The Party's Over - Features - Atlanta Magazine
 
 
 

The Party's Over

Fear of AIDS is changing sex in Atlanta. And the panic grows.

The tiny dance floor is packed. Guitar riffs flash like lightning from amplifiers three feet above the crush of swaying, sweating dancers. In the men's room, a couple is clumsily trying to have sex standing in the toilet stall next to the overflowing urinal. "Put it there," slurs the dark-haired woman to her obviously smashed partner. Outside, a tourist visiting from Toronto meets an attractive, well-educated woman, a chemist, she tells him. Half an hour later, they are having oral sex in the parking lot alongside someone's parked van. He couldn't remember her name. — Friday night at Carlos McGee's, July 1981

In the men's room, Michael, the valet, is dispensing condoms along with towels and cologne. He keeps them out of sight under the sink. 'I’ve handed out two boxes since Thursday, " he says. Outside, tanned, trim and elegantly dressed young people circle each other like mating peacocks. But behind the familiar ritual, there is a new and troubling uncertainty — a fear that disease and painful death may lurk just a kiss away. Just a kiss away. — Friday night at élan, July 1987

Photography by Kurt Fisher/Bed: Innovations

They sat there, two sultry orchids in the perfumed hothouse that is elan on a busy night. Donna, auburn-haired and full of figure, wore a clingy, purple dress; she had lived in New York and New Orleans before moving to Atlanta. Cindy was every Northern boy's dream of a Southern girl, sparkly blue eyes and feathered blond hair, a cheerleader's body sheathed in a tight turquoise dress set off by matching spike-heeled shoes. They were savvy and sassy, career-oriented, open and funny, the kind of women married guys convince themselves don't exist – and single guys hesitate to approach. Women who make otherwise sane and settled men want to send the wife and kids off to visit her folks in Knoxville.

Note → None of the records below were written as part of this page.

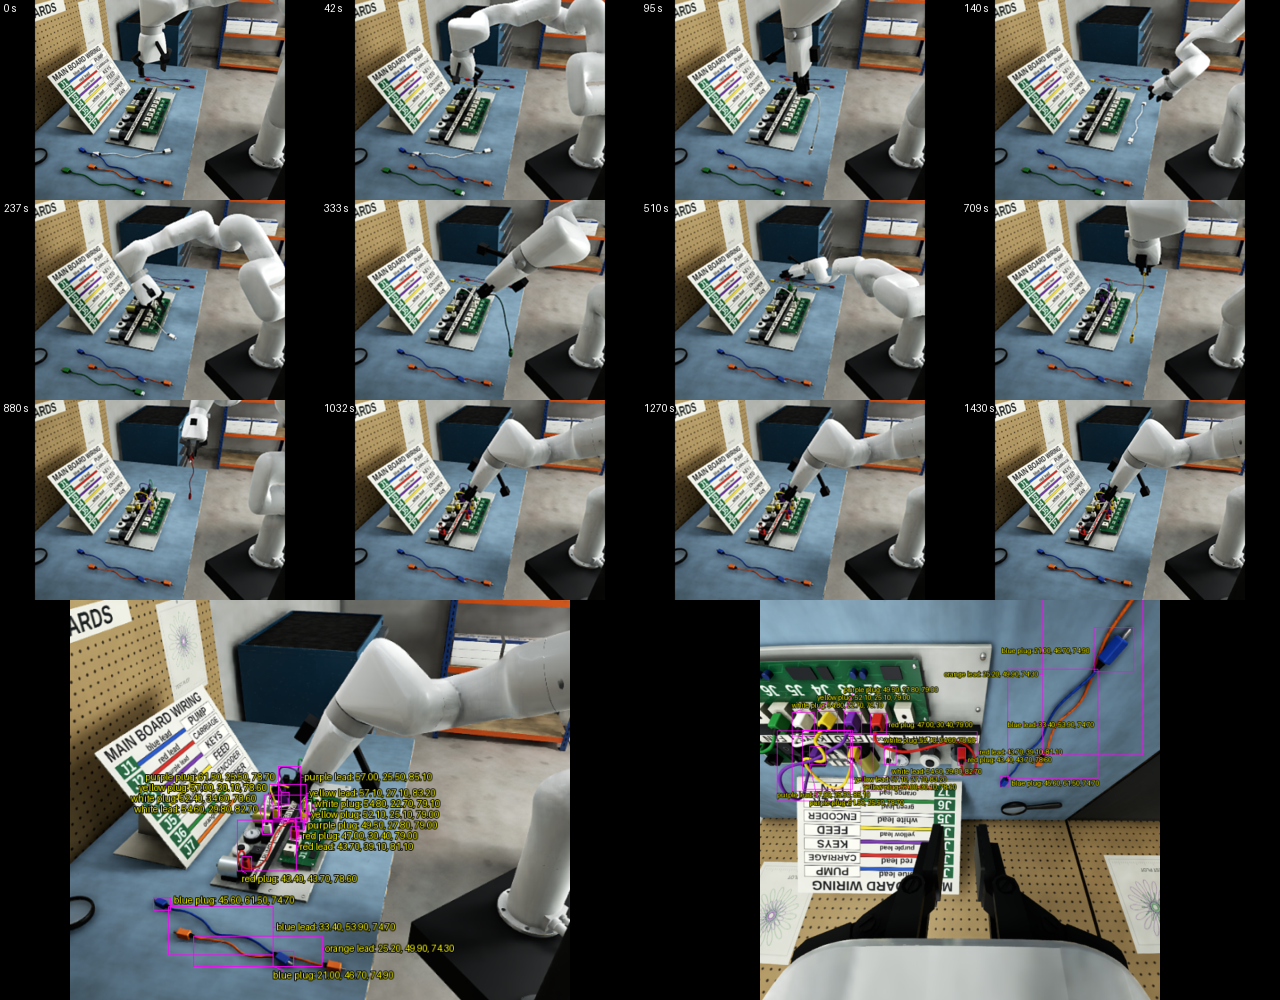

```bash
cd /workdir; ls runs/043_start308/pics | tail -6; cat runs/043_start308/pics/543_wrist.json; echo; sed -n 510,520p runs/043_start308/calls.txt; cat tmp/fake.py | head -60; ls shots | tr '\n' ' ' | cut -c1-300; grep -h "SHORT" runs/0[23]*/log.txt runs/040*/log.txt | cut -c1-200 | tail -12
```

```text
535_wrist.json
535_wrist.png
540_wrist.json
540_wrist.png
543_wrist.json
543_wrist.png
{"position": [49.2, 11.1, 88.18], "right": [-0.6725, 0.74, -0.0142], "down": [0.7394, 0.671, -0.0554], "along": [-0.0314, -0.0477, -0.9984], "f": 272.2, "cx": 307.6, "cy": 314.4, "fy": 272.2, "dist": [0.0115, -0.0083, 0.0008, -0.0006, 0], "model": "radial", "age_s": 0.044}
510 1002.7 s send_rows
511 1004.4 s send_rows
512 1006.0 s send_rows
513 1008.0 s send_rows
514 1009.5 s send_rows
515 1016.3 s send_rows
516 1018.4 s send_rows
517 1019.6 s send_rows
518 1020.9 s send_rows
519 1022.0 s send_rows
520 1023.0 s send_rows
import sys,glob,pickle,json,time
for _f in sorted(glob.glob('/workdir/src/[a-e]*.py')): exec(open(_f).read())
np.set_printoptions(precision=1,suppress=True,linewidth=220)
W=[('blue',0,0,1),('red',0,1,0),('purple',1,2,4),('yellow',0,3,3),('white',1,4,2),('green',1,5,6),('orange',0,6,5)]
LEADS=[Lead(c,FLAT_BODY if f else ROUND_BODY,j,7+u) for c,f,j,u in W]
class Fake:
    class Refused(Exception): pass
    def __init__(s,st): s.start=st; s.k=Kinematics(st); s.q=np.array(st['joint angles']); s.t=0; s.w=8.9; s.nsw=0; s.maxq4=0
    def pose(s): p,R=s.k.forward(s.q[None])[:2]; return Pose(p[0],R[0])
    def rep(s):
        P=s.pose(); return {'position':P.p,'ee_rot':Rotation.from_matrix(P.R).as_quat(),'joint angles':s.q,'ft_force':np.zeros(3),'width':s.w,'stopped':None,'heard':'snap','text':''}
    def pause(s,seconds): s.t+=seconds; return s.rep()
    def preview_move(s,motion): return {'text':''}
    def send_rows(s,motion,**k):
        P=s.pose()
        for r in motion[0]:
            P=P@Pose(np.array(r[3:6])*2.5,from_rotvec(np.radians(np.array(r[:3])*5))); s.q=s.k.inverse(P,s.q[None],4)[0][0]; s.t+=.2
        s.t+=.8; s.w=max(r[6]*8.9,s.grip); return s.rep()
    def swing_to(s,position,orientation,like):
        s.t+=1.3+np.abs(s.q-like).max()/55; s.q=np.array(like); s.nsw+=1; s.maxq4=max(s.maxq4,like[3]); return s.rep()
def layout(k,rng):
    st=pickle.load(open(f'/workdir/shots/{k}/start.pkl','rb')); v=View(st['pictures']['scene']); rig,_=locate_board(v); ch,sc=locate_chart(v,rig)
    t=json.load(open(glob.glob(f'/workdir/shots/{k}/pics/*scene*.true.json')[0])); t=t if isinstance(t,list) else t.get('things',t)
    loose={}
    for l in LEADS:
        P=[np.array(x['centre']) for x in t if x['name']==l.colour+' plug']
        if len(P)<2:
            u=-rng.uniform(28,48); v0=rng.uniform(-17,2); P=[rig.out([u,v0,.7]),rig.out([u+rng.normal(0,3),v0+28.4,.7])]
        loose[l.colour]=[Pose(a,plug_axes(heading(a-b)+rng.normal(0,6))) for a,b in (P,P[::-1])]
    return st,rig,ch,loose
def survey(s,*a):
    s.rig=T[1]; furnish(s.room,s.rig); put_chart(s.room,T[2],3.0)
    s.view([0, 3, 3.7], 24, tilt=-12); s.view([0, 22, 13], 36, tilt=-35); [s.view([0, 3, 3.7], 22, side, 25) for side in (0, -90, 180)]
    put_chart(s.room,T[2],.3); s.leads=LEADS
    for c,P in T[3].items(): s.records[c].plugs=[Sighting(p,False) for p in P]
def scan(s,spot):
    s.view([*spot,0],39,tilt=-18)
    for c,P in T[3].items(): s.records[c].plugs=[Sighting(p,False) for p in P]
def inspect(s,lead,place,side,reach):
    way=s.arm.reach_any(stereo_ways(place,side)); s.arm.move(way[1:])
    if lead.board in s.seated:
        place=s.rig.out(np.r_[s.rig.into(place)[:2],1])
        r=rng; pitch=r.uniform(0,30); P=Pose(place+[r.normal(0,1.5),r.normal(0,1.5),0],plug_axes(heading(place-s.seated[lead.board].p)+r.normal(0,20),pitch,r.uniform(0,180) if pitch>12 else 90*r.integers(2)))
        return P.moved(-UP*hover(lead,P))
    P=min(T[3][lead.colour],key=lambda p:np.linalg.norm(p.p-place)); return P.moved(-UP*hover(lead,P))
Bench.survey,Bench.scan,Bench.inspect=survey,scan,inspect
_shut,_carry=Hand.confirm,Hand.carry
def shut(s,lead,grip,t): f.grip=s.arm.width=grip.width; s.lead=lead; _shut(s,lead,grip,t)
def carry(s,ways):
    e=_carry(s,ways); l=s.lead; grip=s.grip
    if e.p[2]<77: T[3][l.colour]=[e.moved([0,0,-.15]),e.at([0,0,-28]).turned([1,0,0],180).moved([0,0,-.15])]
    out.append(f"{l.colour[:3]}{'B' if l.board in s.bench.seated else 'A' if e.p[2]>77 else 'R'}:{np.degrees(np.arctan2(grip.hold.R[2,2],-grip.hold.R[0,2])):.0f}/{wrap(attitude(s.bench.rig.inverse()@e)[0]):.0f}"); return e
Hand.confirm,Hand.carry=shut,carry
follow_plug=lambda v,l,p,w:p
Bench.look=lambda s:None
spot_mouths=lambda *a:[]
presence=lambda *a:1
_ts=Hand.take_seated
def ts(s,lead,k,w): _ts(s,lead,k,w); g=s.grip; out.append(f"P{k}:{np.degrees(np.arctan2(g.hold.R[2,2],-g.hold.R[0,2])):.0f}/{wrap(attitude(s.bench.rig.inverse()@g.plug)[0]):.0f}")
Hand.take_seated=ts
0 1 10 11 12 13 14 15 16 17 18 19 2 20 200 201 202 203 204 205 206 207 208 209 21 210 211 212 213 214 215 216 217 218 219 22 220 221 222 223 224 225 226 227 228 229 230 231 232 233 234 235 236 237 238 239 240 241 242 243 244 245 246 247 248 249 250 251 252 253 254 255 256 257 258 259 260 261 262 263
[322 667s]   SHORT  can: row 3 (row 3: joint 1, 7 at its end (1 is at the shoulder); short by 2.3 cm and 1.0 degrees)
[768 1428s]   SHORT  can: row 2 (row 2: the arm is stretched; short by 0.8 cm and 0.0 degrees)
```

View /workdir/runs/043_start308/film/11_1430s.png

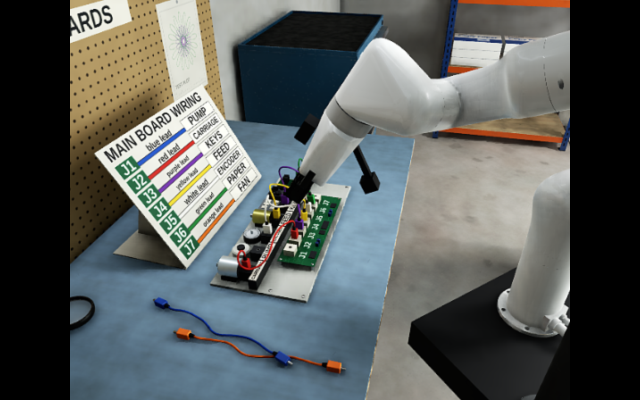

Both were recently divorced; neither was involved in a relationship. Work filled their days, but loneliness nibbled at the edges of their lives. They had come, they said, to dance and have a few drinks, to ease the tensions of the job and the burdens of single parenthood. They had come, driven like so many of us, in the hope of meeting that special someone. That hope seemed more distant and fragile than ever. There was hesitation in their eyes and a nervousness behind their smiles. They looked past the schools of slick-haired and Armani-attired predators who circled their table looking for an opening.

They were frightened to death of AIDS.

The fear might be groundless – the deadly epidemic does not appear to be moving rapidly into the general population — but it is real. It is threatening the nonstop party that has been underway in At1anta for the past 20 years. The lines may be as long as ever outside the Buckhead bars, and the after-hours action as frantic, but the last thought after the last drink on the couch is no longer, "Will he respect me in the morning?" 

"In the past, your pride was hurt," says. Donna. "Now you can die. . .. .It's not that my morality has changed. My dread of the A-word has increased."

AIDS — acquired immune deficiency syndrome — is a disease that reaches beyond its victims. It has created a new medical category, the worried well, who suffer from a new syndrome: 'FRAIDS. They're everywhere in Atlanta: pinstriped professionals visiting doctors and therapists; suddenly meek good ol’ boys calling anonymously to the AIDS hotline; guilt-driven husbands and unfaithful wives surreptitiously visiting clinics to. be tested for the virus.

Donna, 39, is worried about "a mistake I may have made three years ago." A bisexual lover? An intravenous drug user? She won't explain. "You used to see those signs - SPEED KILLS," she says reaching for her drink. "Now it's SEX KILLS." Cindy, 26, is concerned about men she hasn't yet met. "How can you even tell if a guy's been a homosexual?" she asks bleakly.

For that matter, how can you tell if he's been with a woman who's been with a bisexual infected with the virus? Or if that perky sorority sister has slept with a fraternity brother who had sex with an infected prostitute the last time Georgia played in the Sugar Bowl? The permutations are endless and terrifying. When you go to bed with someone, say the experts, every sexual partner in that person's past is climbing in with you.